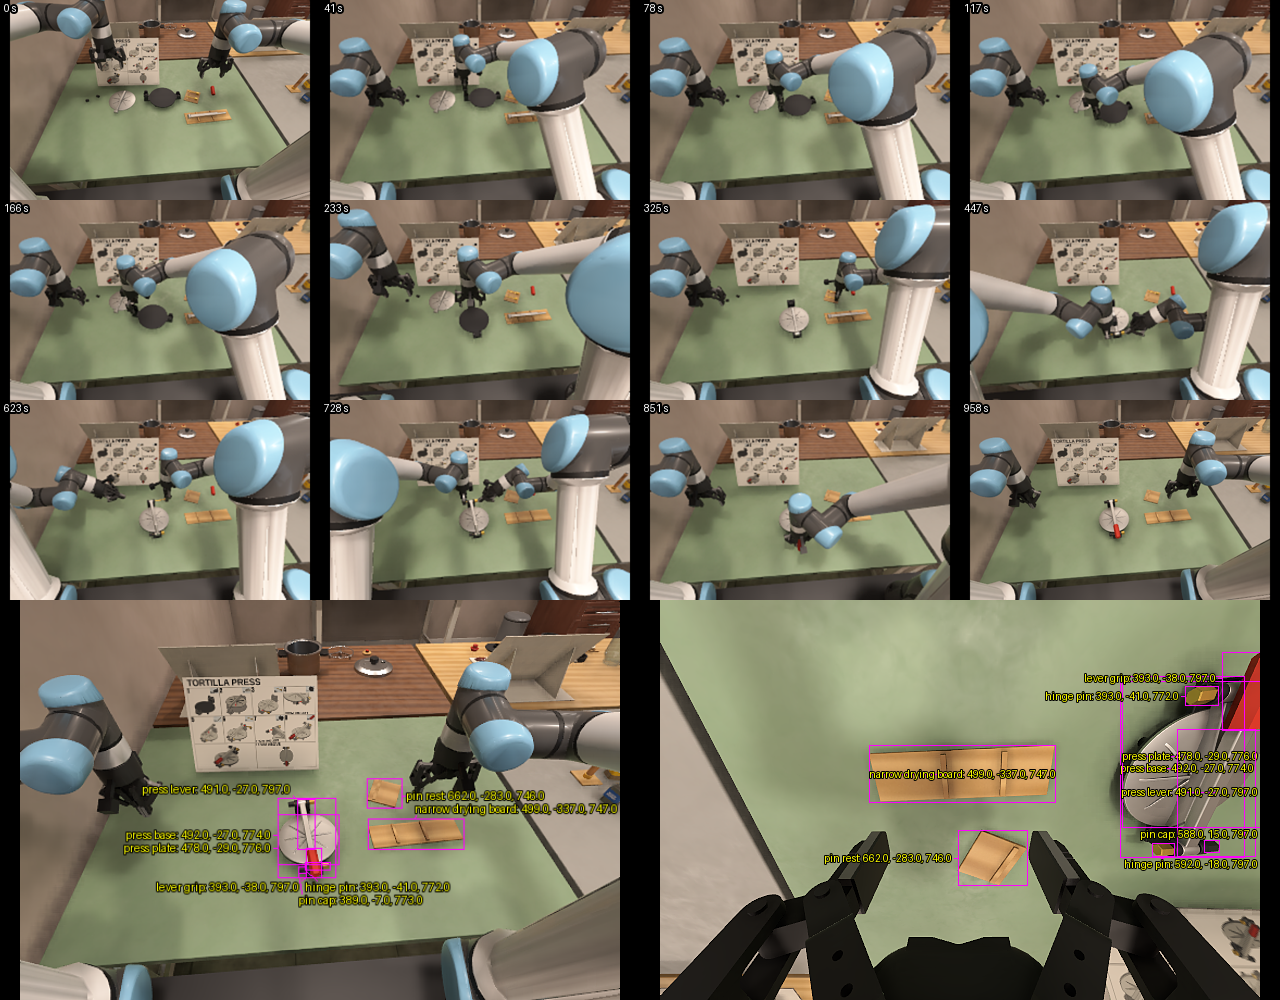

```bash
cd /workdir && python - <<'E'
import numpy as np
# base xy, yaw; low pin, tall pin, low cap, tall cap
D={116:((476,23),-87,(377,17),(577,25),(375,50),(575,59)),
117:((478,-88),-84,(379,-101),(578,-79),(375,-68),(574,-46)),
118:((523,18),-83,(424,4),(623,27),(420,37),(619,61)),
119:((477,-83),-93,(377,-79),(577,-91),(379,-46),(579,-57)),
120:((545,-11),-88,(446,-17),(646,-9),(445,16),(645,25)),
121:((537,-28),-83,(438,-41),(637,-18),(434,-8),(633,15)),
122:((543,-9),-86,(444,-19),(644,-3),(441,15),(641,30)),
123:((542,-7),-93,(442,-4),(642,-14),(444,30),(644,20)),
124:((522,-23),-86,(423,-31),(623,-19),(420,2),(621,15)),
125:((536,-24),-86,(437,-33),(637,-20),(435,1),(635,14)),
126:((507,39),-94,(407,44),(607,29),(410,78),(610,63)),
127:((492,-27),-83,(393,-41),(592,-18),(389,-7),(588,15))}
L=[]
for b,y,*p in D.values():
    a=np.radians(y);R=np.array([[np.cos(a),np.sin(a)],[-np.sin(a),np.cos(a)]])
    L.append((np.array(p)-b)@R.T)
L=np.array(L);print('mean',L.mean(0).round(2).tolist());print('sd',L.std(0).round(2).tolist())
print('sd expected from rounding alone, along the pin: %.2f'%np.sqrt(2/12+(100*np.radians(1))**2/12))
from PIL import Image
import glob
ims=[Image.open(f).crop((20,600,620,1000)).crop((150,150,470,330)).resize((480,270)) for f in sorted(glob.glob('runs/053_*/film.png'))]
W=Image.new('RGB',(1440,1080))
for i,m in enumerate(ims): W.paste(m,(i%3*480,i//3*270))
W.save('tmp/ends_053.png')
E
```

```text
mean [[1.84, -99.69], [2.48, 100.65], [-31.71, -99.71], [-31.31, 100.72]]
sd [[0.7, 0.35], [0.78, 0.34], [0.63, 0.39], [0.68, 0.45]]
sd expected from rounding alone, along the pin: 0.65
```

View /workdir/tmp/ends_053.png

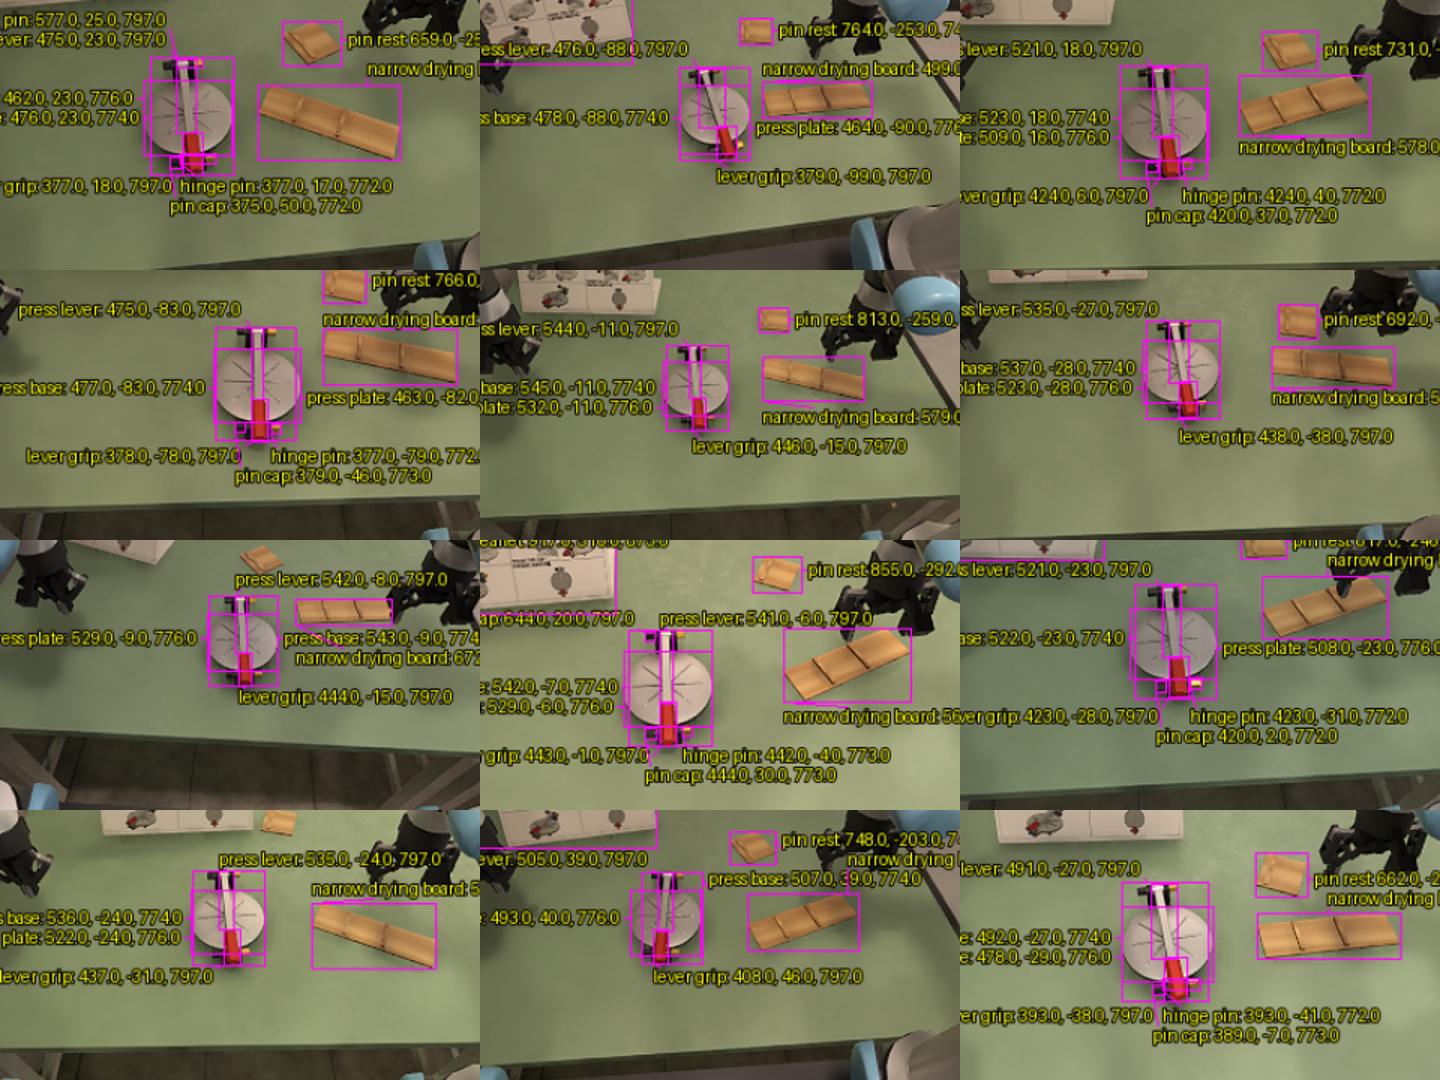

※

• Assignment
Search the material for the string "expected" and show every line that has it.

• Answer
print('sd expected from rounding alone, along the pin: %.2f'%np.sqrt(2/12+(100*np.radians(1))**2/12))
sd expected from rounding alone, along the pin: 0.65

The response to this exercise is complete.